Seek and Destroy: Spam Users who are Spamming URLs is a query which group by users and by URLs.

I use a brute-force solution to find something between a http:// and a /, or between http:// and a ", and this works pretty great.

Edit

I delete the filter on the body length, and add a filter on the user reputation. This shows all new spamming users, yaaaaaa!
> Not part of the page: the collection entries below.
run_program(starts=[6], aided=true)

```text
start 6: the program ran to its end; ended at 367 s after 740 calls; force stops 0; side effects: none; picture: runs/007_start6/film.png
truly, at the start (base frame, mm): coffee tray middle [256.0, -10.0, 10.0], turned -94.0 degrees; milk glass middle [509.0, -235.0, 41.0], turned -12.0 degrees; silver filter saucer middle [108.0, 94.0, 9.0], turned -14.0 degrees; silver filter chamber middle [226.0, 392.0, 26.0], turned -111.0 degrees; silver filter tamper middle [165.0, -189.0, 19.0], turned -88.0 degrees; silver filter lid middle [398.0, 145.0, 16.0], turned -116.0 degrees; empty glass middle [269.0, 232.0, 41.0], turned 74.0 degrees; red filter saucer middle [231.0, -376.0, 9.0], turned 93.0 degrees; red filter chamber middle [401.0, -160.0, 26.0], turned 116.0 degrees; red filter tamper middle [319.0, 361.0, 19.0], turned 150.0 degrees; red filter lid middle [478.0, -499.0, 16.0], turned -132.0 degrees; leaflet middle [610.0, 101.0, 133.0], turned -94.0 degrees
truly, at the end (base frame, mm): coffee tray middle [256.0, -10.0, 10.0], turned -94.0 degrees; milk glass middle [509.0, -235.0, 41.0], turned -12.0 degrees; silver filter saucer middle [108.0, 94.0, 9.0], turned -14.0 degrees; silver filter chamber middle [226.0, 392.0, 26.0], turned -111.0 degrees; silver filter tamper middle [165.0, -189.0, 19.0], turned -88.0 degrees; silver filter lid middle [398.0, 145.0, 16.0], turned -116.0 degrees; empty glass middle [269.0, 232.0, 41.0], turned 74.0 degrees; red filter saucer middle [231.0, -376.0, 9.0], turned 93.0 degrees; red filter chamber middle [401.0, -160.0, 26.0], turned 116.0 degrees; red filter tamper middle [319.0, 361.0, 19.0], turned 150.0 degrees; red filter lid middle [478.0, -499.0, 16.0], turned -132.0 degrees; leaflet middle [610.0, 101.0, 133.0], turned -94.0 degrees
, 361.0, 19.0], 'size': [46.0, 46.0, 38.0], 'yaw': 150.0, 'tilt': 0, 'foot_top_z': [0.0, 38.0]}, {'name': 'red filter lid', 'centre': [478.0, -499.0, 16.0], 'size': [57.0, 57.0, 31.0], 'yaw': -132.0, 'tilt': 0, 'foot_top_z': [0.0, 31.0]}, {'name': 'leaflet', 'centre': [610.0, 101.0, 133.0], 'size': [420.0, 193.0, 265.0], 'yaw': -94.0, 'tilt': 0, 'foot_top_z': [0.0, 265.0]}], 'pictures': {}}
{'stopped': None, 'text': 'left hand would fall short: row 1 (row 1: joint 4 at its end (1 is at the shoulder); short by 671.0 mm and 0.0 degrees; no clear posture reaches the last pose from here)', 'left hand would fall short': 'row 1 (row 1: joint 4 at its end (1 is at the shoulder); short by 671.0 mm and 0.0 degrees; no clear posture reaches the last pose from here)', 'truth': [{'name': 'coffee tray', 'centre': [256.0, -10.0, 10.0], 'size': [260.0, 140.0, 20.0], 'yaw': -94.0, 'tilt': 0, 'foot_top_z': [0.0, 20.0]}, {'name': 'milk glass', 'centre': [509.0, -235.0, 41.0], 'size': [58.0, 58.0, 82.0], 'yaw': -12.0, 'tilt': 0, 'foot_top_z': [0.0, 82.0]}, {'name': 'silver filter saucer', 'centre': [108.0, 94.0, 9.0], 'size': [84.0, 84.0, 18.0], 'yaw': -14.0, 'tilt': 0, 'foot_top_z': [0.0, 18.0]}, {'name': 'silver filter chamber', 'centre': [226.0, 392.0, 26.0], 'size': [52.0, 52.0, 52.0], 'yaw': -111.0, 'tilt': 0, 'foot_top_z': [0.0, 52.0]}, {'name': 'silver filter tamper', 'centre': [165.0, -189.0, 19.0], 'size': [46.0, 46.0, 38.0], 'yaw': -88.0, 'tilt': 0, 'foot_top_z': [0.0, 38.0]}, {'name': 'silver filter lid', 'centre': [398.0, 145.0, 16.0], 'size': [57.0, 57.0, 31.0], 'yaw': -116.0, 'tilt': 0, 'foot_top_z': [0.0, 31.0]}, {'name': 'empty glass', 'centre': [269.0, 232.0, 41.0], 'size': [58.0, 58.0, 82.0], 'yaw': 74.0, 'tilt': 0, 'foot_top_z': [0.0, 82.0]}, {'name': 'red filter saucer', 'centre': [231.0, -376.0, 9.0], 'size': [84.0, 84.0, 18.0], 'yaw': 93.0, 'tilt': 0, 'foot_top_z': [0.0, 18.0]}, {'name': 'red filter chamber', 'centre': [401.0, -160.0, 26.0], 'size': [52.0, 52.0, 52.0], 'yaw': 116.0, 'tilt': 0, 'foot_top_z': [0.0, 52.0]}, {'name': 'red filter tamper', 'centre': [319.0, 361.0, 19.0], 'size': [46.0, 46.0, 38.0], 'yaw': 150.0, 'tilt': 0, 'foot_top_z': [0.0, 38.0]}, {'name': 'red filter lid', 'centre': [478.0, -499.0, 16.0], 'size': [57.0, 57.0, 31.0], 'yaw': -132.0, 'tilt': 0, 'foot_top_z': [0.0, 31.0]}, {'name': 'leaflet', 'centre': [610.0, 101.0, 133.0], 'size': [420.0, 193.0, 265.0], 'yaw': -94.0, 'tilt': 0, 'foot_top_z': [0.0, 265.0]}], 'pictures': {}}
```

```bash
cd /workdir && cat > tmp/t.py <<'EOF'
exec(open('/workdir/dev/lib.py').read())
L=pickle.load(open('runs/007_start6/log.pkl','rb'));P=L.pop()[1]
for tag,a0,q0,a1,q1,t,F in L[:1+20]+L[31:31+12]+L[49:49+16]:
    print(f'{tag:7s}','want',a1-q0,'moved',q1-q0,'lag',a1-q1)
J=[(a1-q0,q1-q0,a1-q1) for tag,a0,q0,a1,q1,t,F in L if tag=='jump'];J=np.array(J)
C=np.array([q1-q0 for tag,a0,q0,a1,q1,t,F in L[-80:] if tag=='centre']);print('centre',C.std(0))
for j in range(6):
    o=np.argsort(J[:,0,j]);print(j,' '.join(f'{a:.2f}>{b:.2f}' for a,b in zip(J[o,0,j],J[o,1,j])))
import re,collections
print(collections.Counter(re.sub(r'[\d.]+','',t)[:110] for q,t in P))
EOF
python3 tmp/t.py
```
A new one: Seek and Destroy: Auto Promoter

Retrieve users who quoted their website a lot more than necessary. We can see high reputation users in these lists, so keep your eyes open!

2
  • After looking at your query a bit I'm undecided--the results it gives are much nicer, but I think it's also missing some results that mine picks up. I made a few attempts at extracting URLs by other means but found no significant improvements. For the time being, I think it makes sense to keep both around. Maybe edit the title on yours to make it clear that it's a variation with better detail but more false negatives?
    – McCannot
    Commented Jul 25, 2011 at 18:06
  • 2
    this is awesome, well done :) Commented Jul 31, 2011 at 20:17
14

Awesome query!

Please keep the following things in mind:

  • The Spam-Flags are only suitable for single spam posts. Please always check the whole account, and if there are more then one spam answers/questions, flag one for Moderator Attention, either requesting deletion of the account or manual cleanup (via the mods) of all answers (good practice is to offer coffee or donuts as bribe).
  • Not all spammers are obvious, some are hiding behind URL-Shorteners and redirects. Also keep an eye out for Ad-Spammers. I've written a GreaseMonkey Script which will display some of the better known Ad-Providers in a small info field when visiting the site. Ad-Spammers do also need to be flagged.
  • Another possible help for the hunt is the Web Of Trust, which will display user-ratings of the visited page.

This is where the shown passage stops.